Should the Commissioner attempt to impose claims handling duties or obligations upon Alliance in the performance of crop insurance policies, the circumstances would be altered substantially. The district court found that, to the extent the Commissioner discovers violations of Minnesota law authorized or required by FCIA, his authority to regulate Alliance is preempted. We hold likewise. Thus far, the Commissioner has only sought to inquire into the actipns of a private insurance company’s treatment of Minnesota crop insurance policyholders. We find that the Commissioner’s inquiry is not inconsistent with FCIA; therefore, it is not preempted to the extent it is limited in scope and does not stand as an obstacle to the accomplishment of the purpose of the FCIA.

Alliance also argues that the Commissioner’s market conduct examinations are improper because the Commissioner seeks *553to require Alliance to pay the Commissioner’s expenses for conducting the regulatory investigation. The Commissioner urges that it is not the purpose of the examinations to impose duties or obligations. See Minn.Stat. § 60A.03, subd. 2 (charging the Commissioner with the duty of enforcing Chapter 72A); Minn.Stat. § 60A.031, subd. 2a (authorizing examinations so Commissioner can fulfill his duty to enforce Chapter 72A). Alliance’s concern has merit. Should the Commissioner attempt to require Alliance to pay the cost of the Commissioner’s investigation, then the Commissioner might well be imposing the type of individual state obligation that uniform federal legislation is designed to avoid.
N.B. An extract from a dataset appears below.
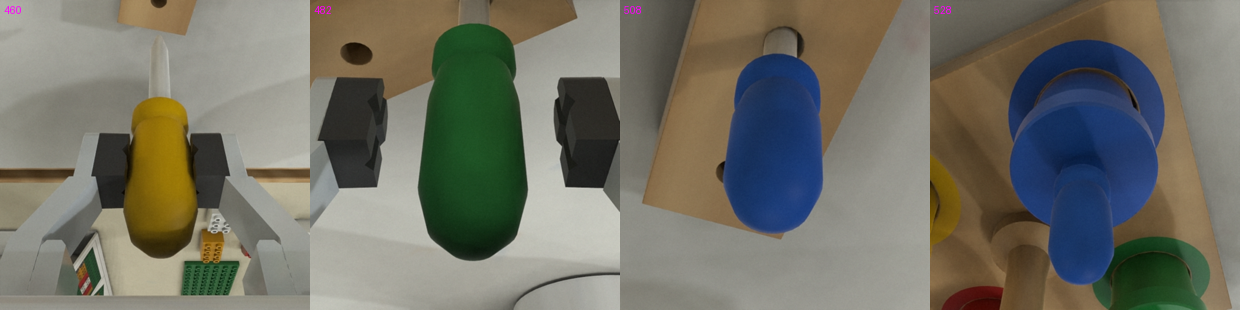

We conclude that the district court did not err in finding that the FCIA and regulations promulgated pursuant to it do not wholly preempt regulatory insurance standards contained in Minnesota Statutes Chapter 72A or the Commissioner’s jurisdiction under Minnesota Statute § 60A.031 to examine Alliance’s insurance affairs, practices, and conditions. However, we, as did the district court, note that the Commissioner must tread carefully in its investigation to “avoid running afoul of the FCIA.”

III.

We affirm the district court’s grant of summary judgment in favor of the Commissioner.

. The Honorable Donovan W. Frank, United States District Judge for the District of Minnesota.

. This .provision is designed to ensure that insurance companies handle their policy holders’ claims in a reasonable manner.

. Bernstein has since been succeeded as Commissioner by Glenn R. Wilson.

. This statute allows the Commissioner to enforce the reasonableness standards identified in Minnesota Statutes Chapter 72A through examinations of insurance companies and "all aspects of the examinee's affairs, practices, and conditions.” Minn.Stat. § 60A.031, subd. 2a.

. U.S. Const, art. VI, cl. 2.

. Federal law preempts state law with which it actually "conflicts.” Such a conflict exists if either (1) compliance with both the state and federal laws is a physical impossibility or (2) state law stands as an obstacle to the accomplishment of the purposes of Congress. Boggs v. Boggs, 520 U.S. 833, 844, 117 S.Ct. 1754, 138 L.Ed.2d 45 (1997).